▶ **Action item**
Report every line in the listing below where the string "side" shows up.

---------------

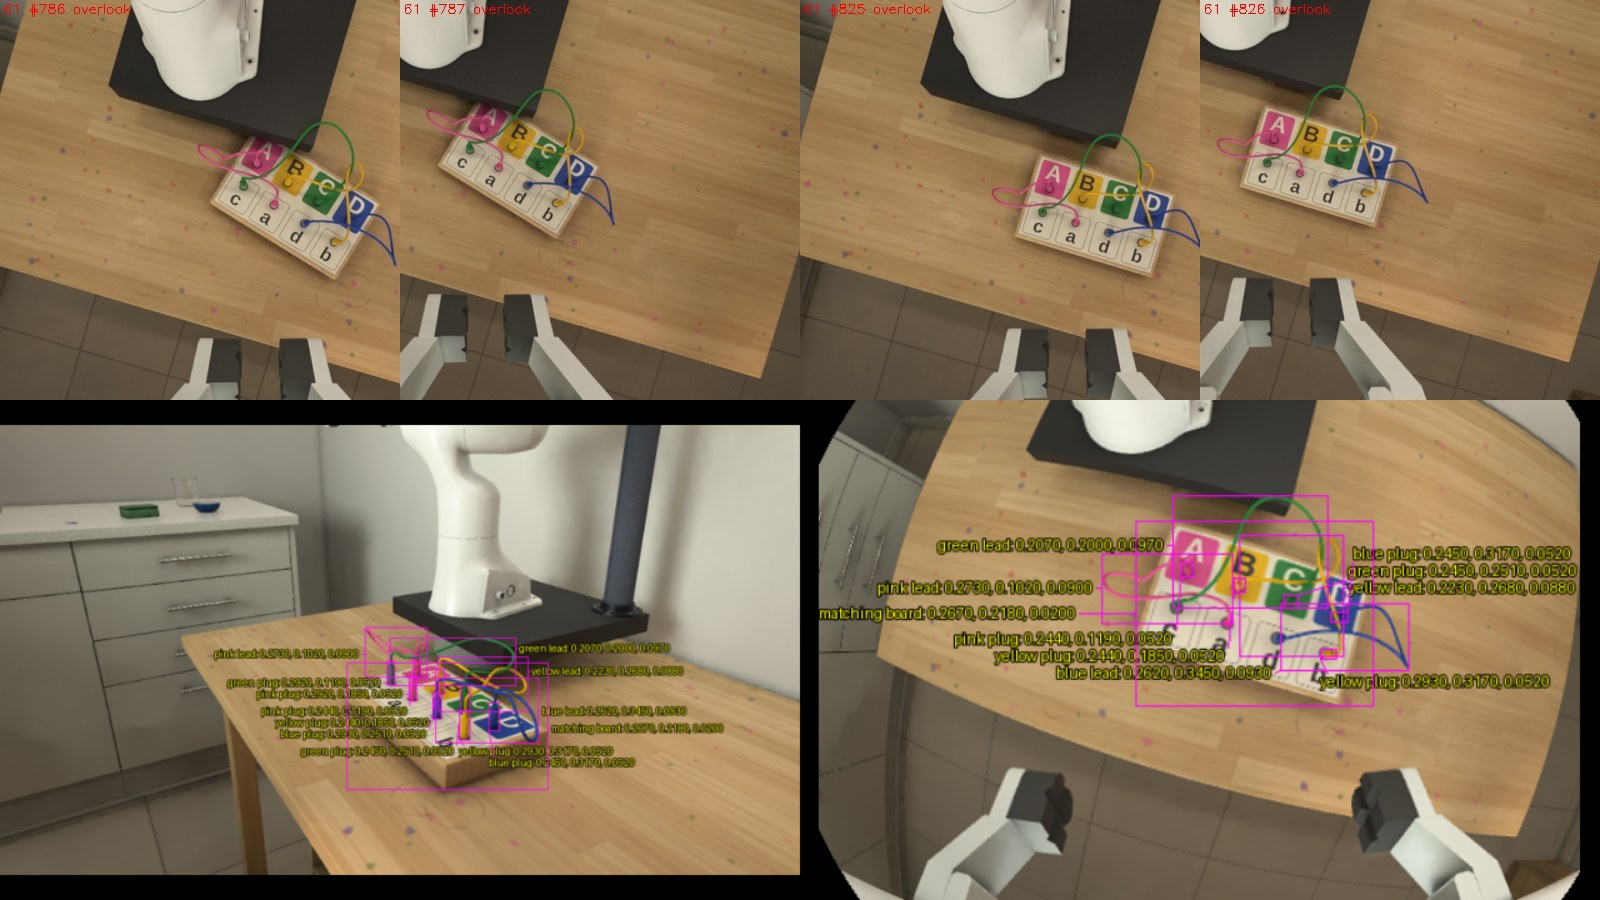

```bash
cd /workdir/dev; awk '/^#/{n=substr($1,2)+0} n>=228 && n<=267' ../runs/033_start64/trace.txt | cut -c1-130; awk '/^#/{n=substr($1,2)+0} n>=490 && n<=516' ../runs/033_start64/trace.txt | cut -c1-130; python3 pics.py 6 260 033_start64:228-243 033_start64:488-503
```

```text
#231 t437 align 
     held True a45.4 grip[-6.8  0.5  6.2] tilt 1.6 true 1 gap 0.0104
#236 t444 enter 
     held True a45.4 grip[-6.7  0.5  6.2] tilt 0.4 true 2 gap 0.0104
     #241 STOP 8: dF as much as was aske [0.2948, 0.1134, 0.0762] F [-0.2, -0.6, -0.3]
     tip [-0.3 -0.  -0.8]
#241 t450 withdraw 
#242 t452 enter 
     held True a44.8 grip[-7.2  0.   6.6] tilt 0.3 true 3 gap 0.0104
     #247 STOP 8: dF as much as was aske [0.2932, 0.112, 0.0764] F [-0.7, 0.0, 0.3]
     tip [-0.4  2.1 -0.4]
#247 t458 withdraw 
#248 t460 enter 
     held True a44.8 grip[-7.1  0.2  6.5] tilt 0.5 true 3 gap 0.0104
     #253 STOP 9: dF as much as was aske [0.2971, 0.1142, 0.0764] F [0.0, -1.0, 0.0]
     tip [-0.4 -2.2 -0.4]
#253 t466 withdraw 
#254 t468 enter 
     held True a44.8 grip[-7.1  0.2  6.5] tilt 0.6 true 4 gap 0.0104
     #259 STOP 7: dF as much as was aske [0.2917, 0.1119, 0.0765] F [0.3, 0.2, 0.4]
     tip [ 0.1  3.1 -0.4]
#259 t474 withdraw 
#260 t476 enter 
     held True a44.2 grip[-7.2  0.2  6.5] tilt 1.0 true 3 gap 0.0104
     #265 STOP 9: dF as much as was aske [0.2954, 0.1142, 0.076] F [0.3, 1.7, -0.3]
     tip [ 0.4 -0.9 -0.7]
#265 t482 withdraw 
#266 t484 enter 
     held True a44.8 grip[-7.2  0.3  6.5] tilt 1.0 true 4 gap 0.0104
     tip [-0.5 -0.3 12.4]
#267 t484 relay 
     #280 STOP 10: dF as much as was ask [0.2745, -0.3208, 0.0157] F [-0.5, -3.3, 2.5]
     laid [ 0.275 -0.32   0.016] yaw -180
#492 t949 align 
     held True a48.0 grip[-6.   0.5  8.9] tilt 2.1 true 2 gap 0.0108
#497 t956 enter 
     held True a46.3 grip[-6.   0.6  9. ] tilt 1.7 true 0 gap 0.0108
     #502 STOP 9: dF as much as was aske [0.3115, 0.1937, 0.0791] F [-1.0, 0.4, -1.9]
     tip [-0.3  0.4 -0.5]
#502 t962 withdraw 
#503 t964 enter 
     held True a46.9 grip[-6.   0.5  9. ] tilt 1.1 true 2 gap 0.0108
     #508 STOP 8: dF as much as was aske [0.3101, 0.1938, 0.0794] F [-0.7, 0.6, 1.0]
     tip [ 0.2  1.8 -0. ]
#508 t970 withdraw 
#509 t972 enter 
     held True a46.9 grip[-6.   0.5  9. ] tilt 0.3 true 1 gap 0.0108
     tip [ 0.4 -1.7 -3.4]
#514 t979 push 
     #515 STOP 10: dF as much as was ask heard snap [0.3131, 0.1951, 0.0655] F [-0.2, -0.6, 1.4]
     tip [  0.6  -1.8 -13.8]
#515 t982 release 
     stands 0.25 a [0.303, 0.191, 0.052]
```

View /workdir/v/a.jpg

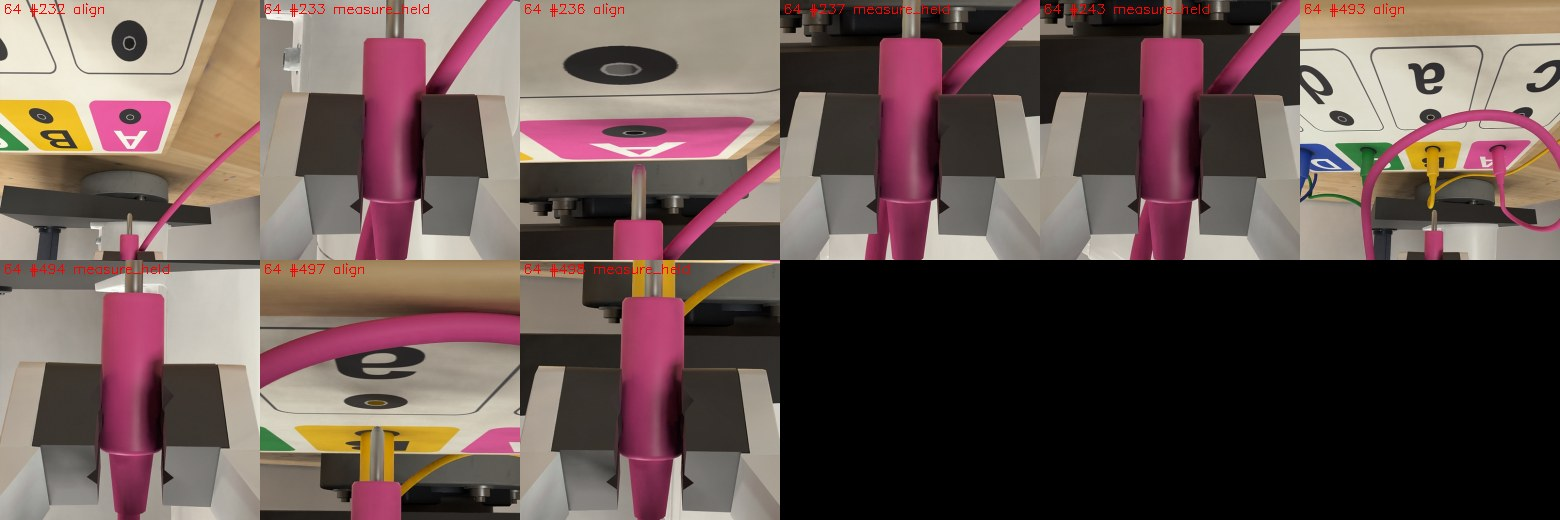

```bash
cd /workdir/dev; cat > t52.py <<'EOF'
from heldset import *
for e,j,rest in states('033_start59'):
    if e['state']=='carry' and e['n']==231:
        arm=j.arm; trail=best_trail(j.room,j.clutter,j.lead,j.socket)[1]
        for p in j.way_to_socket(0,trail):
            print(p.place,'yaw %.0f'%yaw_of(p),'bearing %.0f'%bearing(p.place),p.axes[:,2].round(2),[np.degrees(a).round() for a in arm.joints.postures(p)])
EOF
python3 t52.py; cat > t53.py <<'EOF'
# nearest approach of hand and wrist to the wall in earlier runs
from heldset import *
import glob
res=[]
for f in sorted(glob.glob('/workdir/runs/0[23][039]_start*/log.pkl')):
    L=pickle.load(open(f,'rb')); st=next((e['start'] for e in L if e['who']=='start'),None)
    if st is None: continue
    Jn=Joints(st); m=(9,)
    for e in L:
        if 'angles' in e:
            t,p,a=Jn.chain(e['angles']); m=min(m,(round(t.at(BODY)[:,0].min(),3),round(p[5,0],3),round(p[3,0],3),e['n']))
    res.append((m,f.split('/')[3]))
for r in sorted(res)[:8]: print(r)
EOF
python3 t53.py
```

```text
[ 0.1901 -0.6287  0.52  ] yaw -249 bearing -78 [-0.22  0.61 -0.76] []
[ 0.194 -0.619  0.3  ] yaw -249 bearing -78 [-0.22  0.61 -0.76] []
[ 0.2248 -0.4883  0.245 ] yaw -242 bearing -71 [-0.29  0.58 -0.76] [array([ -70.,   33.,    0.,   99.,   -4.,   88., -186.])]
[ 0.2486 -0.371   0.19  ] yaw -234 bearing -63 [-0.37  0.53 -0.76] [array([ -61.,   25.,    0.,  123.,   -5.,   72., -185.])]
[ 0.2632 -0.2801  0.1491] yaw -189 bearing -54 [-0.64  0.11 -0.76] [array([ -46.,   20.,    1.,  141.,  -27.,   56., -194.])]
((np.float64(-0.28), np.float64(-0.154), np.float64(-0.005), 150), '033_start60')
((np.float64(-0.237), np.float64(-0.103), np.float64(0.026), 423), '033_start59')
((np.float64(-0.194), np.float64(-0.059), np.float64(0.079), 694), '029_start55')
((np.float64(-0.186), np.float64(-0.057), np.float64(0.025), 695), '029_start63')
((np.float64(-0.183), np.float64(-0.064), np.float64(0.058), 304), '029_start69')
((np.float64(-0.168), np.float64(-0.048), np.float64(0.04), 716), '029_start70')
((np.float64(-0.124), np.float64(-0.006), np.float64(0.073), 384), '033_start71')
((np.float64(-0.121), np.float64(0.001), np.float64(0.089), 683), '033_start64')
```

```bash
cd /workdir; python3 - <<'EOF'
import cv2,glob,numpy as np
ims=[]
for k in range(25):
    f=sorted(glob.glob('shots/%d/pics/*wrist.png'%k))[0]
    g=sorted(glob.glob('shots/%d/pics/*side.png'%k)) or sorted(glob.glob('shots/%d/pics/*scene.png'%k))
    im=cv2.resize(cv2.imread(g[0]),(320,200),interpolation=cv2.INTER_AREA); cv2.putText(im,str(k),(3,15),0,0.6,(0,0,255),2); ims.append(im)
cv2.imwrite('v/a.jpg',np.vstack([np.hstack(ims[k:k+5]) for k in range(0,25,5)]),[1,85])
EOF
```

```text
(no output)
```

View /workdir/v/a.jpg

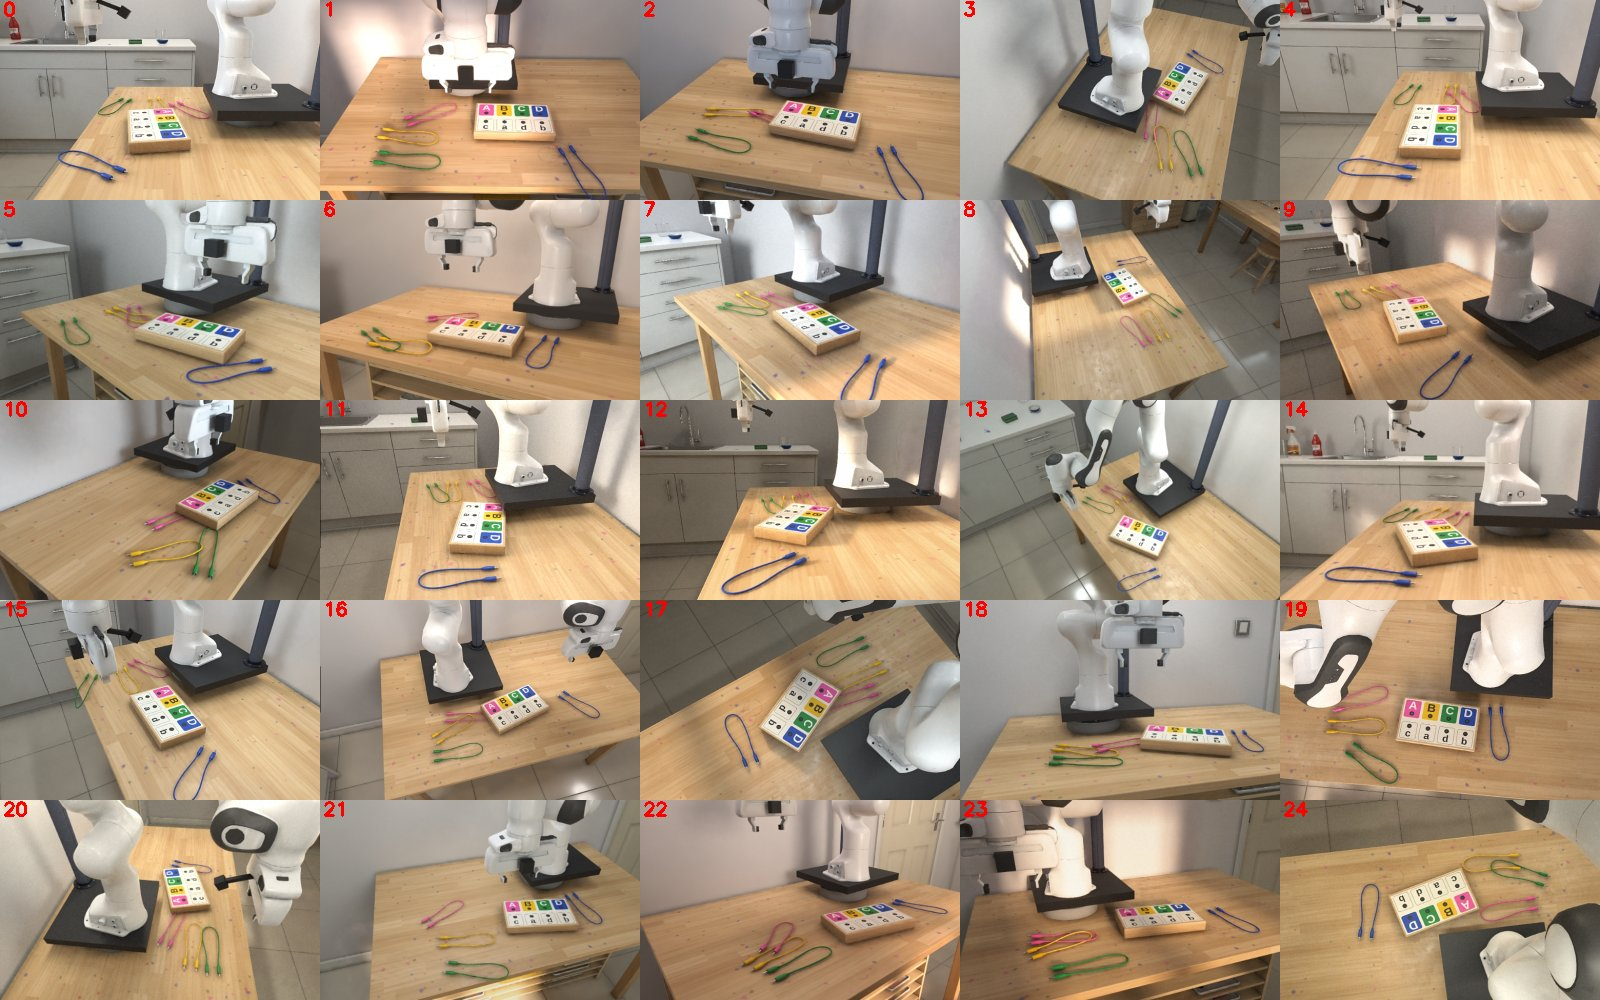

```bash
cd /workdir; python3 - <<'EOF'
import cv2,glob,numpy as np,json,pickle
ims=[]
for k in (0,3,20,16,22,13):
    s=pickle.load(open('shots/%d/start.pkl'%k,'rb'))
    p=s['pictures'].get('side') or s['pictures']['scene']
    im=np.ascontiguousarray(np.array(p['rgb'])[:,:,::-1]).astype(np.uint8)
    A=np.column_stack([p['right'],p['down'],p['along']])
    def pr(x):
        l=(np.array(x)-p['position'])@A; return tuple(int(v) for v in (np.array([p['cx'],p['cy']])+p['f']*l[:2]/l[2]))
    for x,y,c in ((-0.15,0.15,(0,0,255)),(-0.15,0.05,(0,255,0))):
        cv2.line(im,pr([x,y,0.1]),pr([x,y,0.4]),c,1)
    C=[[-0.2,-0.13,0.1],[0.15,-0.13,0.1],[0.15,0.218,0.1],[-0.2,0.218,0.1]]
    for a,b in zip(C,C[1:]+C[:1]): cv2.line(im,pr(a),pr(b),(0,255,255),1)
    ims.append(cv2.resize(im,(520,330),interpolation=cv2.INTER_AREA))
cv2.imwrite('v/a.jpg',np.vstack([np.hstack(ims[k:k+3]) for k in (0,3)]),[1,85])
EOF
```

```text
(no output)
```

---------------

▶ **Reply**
    g=sorted(glob.glob('shots/%d/pics/*side.png'%k)) or sorted(glob.glob('shots/%d/pics/*scene.png'%k))
    p=s['pictures'].get('side') or s['pictures']['scene']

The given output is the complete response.